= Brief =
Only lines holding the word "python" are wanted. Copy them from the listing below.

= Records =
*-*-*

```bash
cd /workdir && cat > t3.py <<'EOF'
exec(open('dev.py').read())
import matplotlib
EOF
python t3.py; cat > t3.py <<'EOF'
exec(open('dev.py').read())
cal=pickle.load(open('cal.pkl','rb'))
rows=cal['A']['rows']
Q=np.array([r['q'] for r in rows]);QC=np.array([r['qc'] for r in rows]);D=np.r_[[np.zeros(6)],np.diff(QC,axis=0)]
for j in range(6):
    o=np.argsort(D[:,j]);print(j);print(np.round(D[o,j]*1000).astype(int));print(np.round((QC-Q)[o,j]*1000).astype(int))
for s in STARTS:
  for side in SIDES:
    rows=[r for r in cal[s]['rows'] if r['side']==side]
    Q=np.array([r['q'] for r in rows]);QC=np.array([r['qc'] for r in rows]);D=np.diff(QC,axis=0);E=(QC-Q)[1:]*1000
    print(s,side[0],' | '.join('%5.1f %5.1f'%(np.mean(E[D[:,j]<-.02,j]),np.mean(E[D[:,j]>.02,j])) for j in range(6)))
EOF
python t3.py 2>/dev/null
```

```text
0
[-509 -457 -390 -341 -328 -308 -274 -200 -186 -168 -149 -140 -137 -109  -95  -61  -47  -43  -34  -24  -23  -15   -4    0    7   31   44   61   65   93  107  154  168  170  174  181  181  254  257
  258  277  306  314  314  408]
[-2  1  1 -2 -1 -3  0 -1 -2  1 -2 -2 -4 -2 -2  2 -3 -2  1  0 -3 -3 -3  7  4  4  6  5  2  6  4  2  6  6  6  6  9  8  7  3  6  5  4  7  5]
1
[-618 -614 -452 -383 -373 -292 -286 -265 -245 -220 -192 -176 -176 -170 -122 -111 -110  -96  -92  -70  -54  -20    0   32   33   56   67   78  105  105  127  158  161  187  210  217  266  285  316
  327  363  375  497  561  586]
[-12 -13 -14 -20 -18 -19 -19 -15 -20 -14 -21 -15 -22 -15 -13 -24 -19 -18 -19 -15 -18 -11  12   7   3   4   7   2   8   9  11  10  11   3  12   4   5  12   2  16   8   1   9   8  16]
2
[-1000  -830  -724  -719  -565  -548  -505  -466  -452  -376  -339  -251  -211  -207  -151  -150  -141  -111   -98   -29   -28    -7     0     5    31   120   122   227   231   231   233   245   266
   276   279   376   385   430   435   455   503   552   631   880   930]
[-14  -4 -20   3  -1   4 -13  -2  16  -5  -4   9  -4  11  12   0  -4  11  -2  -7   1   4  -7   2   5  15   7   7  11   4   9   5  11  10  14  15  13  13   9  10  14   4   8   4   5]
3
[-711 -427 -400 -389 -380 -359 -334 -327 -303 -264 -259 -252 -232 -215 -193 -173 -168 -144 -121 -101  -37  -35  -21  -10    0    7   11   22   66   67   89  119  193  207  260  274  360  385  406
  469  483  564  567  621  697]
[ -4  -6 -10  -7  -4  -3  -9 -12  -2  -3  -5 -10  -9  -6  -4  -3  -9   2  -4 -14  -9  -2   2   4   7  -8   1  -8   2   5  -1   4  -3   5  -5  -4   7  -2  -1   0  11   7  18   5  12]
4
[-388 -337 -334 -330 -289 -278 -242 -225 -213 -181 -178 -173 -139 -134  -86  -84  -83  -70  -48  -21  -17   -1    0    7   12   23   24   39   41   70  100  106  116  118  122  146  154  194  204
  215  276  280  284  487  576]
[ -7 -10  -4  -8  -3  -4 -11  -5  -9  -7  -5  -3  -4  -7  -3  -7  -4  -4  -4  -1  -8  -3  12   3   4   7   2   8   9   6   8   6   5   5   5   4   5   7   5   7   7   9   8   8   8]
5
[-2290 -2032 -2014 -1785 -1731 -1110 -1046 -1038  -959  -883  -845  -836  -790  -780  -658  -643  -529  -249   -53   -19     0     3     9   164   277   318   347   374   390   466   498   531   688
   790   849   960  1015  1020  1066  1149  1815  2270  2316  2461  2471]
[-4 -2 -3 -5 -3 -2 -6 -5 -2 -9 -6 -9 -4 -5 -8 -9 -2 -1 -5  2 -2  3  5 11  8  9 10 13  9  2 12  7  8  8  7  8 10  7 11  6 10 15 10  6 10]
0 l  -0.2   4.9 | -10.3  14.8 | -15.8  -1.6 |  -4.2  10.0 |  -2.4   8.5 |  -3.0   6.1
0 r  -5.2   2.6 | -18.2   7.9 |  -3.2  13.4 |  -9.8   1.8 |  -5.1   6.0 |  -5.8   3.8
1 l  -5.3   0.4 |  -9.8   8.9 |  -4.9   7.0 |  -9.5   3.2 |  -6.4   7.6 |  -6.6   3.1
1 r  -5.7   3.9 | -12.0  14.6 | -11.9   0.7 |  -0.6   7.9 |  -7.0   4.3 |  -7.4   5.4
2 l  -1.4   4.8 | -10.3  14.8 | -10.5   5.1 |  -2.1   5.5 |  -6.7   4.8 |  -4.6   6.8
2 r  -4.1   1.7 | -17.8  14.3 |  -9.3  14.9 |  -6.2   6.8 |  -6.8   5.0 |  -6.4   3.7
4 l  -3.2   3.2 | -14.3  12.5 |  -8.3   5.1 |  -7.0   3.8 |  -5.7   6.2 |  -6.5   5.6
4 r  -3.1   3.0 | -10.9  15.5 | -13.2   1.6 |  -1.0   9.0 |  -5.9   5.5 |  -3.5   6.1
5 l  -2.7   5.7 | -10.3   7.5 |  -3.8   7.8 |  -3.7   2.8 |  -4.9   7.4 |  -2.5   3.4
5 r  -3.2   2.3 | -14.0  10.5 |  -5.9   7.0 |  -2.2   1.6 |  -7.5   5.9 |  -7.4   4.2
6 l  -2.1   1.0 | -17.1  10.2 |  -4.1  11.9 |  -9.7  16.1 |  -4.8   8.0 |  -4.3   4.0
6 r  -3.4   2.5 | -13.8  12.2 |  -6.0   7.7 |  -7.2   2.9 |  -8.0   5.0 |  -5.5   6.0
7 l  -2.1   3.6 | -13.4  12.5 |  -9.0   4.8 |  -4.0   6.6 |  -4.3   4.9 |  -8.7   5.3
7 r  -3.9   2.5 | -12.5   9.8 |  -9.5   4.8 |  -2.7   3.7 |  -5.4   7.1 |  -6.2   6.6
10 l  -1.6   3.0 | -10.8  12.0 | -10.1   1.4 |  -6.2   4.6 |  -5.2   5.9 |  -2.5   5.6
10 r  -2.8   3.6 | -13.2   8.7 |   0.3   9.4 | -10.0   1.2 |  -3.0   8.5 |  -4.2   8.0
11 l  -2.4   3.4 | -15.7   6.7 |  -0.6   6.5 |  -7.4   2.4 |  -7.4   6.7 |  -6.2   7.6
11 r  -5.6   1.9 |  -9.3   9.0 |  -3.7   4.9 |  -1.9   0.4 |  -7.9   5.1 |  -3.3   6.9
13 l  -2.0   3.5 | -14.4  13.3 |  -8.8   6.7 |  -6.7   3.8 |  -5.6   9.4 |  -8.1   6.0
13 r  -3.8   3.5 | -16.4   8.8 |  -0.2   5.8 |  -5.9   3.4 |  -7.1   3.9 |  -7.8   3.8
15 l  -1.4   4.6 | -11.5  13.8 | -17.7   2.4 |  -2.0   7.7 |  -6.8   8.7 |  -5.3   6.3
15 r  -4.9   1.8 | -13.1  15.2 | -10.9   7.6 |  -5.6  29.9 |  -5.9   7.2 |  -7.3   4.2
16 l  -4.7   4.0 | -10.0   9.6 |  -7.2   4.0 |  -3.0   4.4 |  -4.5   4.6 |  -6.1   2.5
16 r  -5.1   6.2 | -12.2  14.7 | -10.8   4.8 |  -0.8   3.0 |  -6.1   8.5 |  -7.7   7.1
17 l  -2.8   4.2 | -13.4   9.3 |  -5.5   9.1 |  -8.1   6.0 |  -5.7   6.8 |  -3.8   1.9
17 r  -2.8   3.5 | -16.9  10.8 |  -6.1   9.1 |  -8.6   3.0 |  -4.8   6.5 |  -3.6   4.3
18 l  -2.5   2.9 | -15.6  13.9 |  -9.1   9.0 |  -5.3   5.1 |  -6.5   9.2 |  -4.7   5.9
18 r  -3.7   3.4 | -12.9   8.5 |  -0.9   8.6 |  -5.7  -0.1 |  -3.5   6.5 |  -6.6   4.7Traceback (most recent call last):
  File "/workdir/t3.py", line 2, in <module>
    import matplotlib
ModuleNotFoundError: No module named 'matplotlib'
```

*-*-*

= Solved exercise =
python t3.py; cat > t3.py <<'EOF'
python t3.py 2>/dev/null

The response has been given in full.